MASTRE: Lacking winter appeal

With as cold as Iowa fall and winter can be, water features end up as eyesores for most of the academic year, says Erin Mastre. File Photo: Iowa State Daily

With as cold as Iowa fall and winter can be, water features end up as eyesores for most of the academic year, says Erin Mastre. File Photo: Iowa State Daily

Erin Mastre

With the full onset of fall and the approach of winter just around the corner, it certainly is an ugly time of the year. Most of the leaves have fallen from the trees and their pretty colors have faded as they lie in piles strewn across sidewalks.

Litter seems especially evident now, no longer hidden by layers of vegetation and free to move about in gusts of wind. The summer birds have all gone away. It’s definitely desolate out there, especially for fountains, and it makes me wonder why they are on campus at all.

There’s just nothing as stark as an empty fountain set against bleak gray skies and yellowing grass. While many people have already dug out their scarves, mittens and heavy coats — basically their entire winter arsenals — it’s hard, if not damn near impossible, to dress up a water feature.

Just try walking by the Four Seasons at Memorial Union. Unprepossessing and uninviting, it’s not the same as it was in late summer when the water flowed and the sun sparkled over its surface.

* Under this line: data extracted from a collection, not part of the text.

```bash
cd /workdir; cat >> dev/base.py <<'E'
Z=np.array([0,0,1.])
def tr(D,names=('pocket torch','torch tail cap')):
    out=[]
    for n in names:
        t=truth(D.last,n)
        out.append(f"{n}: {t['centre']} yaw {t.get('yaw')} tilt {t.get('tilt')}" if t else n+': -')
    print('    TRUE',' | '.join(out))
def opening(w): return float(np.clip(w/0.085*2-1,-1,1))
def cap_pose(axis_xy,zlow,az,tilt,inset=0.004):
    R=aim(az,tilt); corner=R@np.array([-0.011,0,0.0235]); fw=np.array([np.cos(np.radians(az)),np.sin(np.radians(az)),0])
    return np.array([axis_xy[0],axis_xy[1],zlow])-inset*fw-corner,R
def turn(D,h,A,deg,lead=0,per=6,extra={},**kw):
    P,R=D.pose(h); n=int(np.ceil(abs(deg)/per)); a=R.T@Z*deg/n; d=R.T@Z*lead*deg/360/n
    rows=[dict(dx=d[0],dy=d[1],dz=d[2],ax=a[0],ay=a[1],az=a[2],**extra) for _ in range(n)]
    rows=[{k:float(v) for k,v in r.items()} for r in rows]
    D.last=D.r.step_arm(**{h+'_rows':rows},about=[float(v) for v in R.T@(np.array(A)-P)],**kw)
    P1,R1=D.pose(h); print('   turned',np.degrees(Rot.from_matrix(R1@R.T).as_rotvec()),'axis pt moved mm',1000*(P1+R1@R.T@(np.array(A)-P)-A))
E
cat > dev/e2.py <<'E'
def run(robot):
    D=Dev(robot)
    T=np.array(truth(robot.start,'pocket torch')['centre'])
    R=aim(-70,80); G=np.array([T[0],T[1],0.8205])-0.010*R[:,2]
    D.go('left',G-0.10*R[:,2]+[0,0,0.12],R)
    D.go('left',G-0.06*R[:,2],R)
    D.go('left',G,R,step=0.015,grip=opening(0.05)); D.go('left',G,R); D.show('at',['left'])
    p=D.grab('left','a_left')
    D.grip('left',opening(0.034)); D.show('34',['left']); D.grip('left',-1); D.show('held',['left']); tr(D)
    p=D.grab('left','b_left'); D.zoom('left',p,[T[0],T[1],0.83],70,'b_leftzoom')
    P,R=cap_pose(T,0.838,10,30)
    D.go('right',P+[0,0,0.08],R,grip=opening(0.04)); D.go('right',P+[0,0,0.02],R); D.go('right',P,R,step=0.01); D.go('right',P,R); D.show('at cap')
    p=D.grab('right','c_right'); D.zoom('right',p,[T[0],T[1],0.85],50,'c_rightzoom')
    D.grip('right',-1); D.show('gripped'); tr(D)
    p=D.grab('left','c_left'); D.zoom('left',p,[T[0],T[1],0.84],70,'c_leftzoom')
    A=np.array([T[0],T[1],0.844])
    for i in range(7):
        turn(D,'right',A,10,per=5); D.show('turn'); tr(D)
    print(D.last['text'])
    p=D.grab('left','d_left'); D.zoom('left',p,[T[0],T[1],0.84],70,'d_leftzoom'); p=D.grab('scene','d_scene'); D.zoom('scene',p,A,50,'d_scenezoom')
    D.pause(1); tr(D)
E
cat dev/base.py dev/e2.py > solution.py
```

That’s probably the worst part— as pretty as it can be during those assuming summer months, most of us aren’t around to enjoy it.

While all diverse in look and function, water feature appeal tends to be universal. Carl Rogers, assistant professor in landscape architecture, sums it up well by saying that “when it comes to the aesthetic beauty of water, people are attracted to the sound, the feeling and the atmosphere it provides.”

But what people sometimes fail to realize is that we have a cold, winter climate. As great and appealing as water is, cascading over stone or from the mouths of sculptures, it’s a little like that limited-time-only offer from your favorite fast food restaurant.

Rogers adds “we are just attracted to bodies of water, but it is a factor based on climate and we just don’t have a conducive climate. It requires people to think that not only will a fountain drain, but it will also have to remain in place over the winter months.”

Fall and winter reside in our campus lives for six months of the academic year. While we can’t do anything to change that, certainly we could decorate our surroundings better. Iowa State needs a little more winter interest and a lot less summer appeal.

For example, the water fountains outside of Howe Hall, painted like swimming pool interiors, look ridiculous and completely out of place now. Currently, they are half-filled with leaves. Anything would look better than a big open pit sitting there in mid-November.

It would look much improved if Iowa State removed that now-empty space and instead filled it with a bed of trees and shrubs with ornamental bark colors and evergreens. A planting bed can have nice sculptures and boulders located within it too, just to change it up a bit. The result? Year-round appeal versus a four-month water display.

As much as many people hate winter, it is a fact of life in Iowa. Even the ISU Web site tells international students: “Remember, Iowa gets cold!” Campus designers should be more accepting of this and start designing spaces for all of us, rather than just focusing on spaces that only summer students and staff can benefit from for a short portion of the year. Surely our tuition is worth more than an empty water hole six months of the year.